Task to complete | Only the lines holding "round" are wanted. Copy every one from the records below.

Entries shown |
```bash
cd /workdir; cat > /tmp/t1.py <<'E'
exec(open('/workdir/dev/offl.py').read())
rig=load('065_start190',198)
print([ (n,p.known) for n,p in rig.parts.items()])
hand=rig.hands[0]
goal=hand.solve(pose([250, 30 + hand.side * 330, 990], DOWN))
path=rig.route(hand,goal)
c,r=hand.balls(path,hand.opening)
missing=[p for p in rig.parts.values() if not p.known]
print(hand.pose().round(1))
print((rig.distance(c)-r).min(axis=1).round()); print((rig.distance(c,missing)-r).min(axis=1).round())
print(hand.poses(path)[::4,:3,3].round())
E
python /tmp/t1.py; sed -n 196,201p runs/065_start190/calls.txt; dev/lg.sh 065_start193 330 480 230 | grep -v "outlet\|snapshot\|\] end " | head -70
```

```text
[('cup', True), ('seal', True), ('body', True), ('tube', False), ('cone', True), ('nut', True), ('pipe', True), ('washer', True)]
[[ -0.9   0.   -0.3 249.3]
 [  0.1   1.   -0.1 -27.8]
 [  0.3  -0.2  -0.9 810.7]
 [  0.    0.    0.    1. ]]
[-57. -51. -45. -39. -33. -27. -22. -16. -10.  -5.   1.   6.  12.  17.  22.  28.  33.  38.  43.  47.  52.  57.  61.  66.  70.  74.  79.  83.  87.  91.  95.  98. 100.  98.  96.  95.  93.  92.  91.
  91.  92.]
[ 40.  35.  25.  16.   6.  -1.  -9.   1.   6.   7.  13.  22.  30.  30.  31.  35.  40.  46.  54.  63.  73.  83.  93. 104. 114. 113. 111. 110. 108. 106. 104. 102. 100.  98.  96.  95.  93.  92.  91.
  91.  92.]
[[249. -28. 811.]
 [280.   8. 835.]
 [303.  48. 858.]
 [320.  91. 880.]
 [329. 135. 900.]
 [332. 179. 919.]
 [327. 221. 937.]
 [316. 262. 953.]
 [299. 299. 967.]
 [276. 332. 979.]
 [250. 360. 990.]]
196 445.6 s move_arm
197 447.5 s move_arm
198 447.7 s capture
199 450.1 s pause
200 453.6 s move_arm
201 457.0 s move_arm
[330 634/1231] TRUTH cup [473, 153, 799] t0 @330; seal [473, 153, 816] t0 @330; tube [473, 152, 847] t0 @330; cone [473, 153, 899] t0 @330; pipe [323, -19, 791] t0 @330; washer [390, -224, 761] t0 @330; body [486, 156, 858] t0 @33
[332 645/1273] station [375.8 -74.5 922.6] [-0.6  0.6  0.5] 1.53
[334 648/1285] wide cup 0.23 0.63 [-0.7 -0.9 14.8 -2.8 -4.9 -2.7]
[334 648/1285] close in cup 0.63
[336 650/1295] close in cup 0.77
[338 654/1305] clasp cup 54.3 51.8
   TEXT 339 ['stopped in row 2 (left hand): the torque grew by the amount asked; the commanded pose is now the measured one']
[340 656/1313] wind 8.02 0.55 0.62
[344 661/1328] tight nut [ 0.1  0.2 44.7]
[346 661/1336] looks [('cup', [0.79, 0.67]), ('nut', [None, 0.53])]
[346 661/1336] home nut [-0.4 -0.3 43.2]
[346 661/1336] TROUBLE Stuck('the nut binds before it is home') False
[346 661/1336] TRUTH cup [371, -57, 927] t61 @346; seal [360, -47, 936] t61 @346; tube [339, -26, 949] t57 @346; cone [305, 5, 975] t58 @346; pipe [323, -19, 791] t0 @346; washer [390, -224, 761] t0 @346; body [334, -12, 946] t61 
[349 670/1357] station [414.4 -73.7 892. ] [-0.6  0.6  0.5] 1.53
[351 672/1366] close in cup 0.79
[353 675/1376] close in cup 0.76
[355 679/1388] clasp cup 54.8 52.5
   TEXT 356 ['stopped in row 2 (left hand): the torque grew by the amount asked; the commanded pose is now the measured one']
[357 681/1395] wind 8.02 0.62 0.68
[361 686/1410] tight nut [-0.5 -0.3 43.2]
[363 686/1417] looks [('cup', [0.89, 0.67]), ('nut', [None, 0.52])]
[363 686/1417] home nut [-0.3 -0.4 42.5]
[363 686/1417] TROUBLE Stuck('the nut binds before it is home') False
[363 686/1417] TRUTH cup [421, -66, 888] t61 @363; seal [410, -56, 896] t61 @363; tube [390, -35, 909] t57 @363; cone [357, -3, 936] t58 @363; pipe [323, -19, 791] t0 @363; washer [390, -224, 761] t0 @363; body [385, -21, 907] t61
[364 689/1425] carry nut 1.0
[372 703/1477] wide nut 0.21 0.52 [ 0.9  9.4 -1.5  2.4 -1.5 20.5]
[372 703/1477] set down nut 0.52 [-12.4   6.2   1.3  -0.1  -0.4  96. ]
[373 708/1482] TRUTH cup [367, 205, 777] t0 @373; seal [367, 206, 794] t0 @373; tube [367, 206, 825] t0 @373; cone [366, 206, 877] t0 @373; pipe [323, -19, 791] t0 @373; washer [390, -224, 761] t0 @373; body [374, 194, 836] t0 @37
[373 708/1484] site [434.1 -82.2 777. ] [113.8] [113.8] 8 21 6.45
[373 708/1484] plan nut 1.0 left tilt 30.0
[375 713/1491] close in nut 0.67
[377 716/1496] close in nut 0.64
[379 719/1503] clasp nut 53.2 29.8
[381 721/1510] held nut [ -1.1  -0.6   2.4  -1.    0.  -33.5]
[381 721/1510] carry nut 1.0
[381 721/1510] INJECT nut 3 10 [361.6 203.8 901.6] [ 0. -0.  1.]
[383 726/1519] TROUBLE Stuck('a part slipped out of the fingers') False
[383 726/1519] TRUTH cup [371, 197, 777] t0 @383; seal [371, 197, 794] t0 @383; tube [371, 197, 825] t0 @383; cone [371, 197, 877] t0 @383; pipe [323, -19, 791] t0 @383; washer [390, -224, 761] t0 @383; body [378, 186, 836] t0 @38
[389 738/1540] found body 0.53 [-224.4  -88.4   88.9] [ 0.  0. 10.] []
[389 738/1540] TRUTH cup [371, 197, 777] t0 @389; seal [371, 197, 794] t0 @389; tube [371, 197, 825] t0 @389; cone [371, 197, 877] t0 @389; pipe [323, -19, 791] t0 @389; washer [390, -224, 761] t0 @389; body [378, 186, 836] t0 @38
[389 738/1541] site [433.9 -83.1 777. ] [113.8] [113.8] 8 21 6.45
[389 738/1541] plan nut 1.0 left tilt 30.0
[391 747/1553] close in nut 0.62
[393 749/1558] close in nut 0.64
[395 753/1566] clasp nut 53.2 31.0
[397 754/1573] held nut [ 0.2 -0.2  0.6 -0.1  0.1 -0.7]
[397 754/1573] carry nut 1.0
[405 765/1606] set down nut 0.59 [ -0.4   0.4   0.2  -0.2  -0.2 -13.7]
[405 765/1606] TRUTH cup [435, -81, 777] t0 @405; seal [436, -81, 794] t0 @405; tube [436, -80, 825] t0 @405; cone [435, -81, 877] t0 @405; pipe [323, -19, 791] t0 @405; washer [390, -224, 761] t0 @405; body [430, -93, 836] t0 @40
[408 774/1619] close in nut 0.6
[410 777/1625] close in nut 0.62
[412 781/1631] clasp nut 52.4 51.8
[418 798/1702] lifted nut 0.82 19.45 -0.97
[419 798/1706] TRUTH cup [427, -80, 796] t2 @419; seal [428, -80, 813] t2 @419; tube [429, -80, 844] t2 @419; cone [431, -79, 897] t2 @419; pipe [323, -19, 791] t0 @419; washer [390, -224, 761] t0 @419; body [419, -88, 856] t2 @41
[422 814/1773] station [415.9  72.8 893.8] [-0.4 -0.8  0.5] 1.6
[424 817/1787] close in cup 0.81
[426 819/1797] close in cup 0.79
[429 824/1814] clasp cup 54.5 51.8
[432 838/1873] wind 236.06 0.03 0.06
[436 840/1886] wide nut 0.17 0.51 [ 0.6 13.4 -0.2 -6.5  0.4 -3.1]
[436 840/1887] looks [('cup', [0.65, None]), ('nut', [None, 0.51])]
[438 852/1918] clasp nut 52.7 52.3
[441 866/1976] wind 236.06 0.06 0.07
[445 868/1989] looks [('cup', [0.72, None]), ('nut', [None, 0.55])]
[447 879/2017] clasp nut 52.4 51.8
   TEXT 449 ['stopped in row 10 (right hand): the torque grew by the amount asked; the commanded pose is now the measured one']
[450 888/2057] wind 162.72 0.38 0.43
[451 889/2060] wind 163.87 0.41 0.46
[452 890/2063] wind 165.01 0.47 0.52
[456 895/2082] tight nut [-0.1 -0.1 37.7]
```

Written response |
print(hand.pose().round(1))
print((rig.distance(c)-r).min(axis=1).round()); print((rig.distance(c,missing)-r).min(axis=1).round())
print(hand.poses(path)[::4,:3,3].round())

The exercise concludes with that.